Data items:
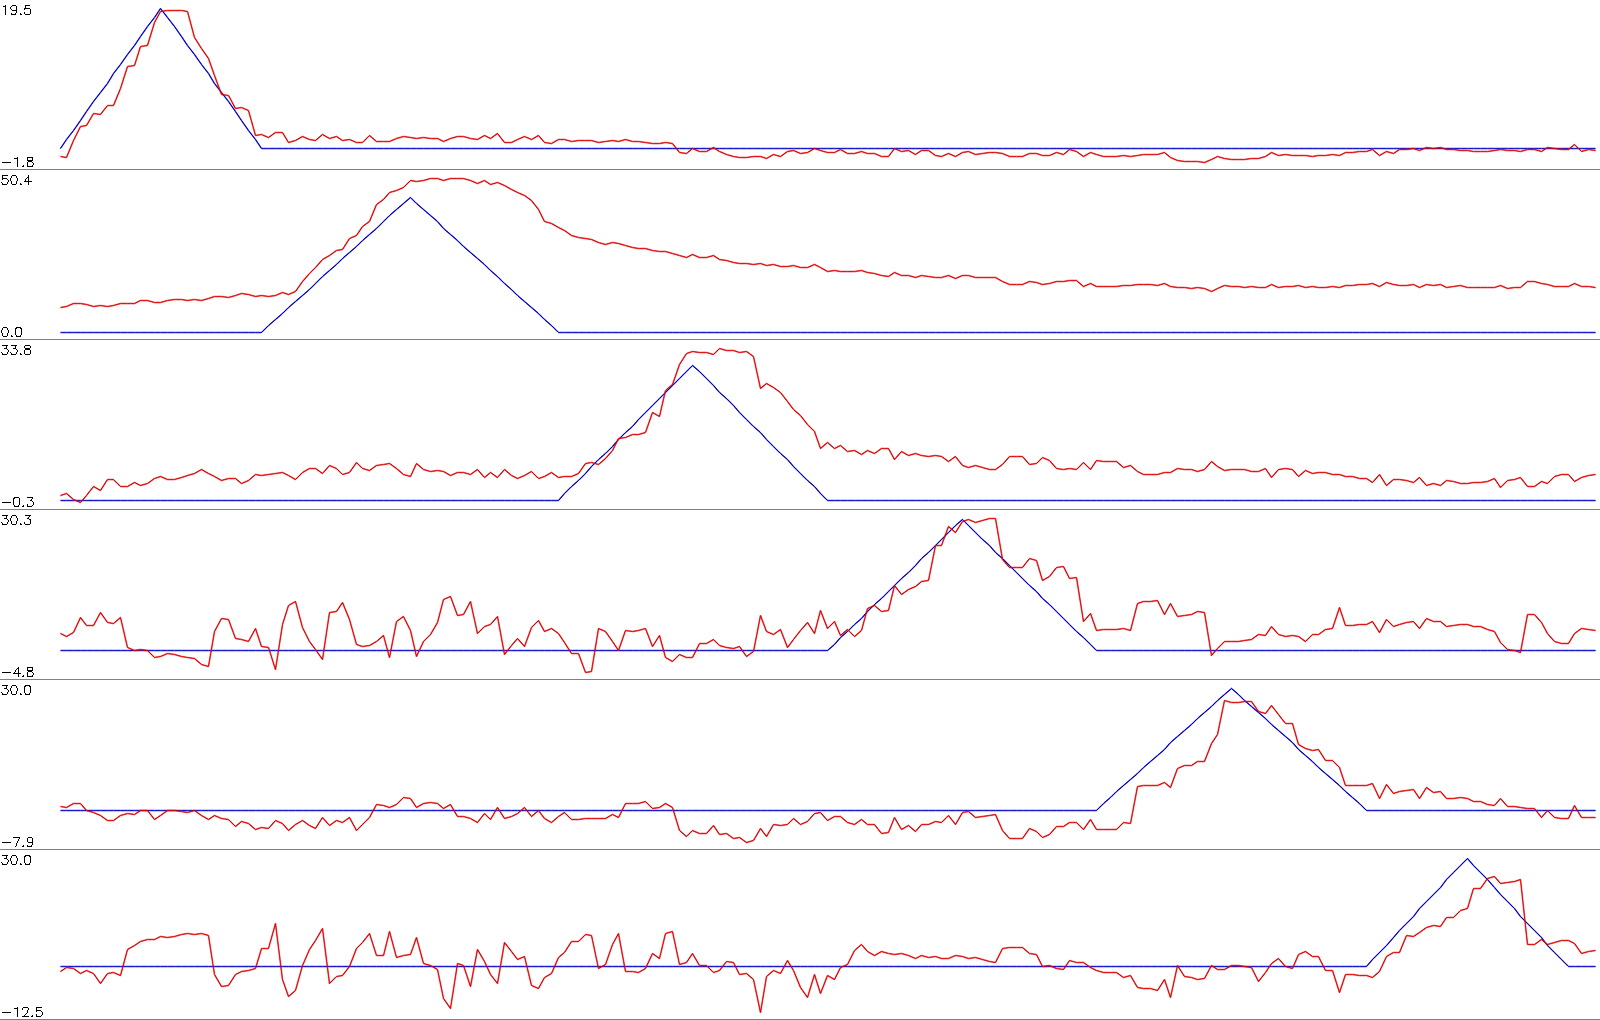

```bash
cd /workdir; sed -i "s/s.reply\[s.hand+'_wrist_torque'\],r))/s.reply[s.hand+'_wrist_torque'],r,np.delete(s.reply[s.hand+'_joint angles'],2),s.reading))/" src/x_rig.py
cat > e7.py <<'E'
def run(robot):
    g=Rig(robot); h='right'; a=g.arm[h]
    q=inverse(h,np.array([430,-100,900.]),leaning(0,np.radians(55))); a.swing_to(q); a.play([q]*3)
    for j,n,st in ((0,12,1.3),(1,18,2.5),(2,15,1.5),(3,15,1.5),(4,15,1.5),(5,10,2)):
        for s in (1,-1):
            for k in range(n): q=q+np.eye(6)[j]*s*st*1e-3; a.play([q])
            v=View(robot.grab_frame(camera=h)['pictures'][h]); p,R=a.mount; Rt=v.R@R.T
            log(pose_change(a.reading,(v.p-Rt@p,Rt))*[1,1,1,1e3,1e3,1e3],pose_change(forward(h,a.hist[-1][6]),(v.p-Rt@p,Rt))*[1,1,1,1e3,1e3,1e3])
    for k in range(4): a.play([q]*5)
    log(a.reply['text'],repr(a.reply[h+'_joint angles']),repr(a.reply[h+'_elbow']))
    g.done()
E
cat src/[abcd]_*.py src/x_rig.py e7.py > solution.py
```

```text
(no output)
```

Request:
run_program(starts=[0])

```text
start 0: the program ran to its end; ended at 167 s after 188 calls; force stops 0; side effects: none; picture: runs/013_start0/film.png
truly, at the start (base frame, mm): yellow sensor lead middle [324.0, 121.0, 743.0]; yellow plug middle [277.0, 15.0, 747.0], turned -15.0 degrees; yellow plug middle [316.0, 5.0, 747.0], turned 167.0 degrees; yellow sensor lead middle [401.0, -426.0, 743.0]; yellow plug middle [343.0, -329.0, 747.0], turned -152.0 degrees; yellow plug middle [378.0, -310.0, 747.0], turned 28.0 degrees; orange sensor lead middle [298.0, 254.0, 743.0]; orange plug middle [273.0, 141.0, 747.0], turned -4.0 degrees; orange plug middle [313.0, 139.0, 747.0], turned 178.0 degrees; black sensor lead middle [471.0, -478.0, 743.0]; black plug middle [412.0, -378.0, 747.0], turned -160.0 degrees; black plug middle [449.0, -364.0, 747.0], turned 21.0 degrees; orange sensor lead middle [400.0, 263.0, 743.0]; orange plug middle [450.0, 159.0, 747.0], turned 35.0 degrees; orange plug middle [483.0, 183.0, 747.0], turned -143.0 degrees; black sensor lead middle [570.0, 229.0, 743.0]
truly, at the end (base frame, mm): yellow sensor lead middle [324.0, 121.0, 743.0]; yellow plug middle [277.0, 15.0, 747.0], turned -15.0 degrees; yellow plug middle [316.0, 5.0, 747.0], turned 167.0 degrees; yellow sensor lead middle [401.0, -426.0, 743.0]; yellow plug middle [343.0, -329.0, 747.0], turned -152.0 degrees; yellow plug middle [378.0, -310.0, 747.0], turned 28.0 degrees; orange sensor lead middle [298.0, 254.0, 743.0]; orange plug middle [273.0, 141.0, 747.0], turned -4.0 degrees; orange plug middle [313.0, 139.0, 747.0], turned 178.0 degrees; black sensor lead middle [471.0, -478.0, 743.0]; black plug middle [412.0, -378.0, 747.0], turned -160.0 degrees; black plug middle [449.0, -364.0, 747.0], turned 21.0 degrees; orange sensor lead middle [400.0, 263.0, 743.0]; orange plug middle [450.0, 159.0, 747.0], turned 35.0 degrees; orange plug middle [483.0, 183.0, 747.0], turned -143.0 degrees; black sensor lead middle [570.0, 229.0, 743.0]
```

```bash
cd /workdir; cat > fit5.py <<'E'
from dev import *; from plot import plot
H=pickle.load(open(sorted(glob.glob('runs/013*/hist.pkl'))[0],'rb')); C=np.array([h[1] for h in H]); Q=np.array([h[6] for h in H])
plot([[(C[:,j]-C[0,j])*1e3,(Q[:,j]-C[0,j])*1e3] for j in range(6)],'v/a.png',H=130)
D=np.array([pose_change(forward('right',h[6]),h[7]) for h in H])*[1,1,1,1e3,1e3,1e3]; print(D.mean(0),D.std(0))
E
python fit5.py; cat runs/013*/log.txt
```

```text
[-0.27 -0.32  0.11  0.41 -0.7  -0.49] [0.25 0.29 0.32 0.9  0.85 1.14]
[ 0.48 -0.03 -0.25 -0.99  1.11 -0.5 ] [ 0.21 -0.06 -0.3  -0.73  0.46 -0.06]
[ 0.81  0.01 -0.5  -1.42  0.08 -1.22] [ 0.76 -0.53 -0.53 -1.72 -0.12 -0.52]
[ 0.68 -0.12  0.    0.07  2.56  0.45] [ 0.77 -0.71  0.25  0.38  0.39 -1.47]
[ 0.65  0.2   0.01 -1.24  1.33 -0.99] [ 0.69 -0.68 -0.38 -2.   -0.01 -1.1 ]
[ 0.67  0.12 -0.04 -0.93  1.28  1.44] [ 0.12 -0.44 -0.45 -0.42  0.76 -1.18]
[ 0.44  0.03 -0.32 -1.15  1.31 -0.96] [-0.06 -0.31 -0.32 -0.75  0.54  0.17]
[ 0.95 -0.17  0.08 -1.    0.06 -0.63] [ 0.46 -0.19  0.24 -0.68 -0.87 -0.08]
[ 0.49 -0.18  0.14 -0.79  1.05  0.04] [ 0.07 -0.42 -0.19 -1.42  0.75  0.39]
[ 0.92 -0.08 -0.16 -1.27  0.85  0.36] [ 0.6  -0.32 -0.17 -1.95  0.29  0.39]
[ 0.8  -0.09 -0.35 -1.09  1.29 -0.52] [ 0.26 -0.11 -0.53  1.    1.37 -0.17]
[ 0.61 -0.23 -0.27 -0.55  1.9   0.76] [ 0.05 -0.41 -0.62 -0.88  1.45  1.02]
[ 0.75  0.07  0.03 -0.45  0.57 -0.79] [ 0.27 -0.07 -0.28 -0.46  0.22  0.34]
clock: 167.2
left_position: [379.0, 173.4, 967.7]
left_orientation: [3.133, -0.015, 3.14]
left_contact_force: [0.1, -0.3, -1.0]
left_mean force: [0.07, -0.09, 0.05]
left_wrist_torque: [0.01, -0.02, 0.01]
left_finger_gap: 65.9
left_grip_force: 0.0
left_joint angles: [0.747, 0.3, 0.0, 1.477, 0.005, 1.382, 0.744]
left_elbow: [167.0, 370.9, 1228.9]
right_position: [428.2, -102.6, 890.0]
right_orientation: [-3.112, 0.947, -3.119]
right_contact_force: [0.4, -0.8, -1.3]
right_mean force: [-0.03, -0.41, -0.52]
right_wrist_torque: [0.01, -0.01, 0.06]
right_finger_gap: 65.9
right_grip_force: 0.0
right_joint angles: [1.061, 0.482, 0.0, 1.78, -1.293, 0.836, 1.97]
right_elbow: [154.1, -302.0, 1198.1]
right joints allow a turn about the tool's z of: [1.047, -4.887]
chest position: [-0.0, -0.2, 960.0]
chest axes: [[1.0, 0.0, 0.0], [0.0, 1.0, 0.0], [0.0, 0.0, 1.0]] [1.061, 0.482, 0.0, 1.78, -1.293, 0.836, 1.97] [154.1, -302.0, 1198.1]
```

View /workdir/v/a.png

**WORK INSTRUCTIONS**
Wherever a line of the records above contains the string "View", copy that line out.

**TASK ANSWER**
            v=View(robot.grab_frame(camera=h)['pictures'][h]); p,R=a.mount; Rt=v.R@R.T
View /workdir/v/a.png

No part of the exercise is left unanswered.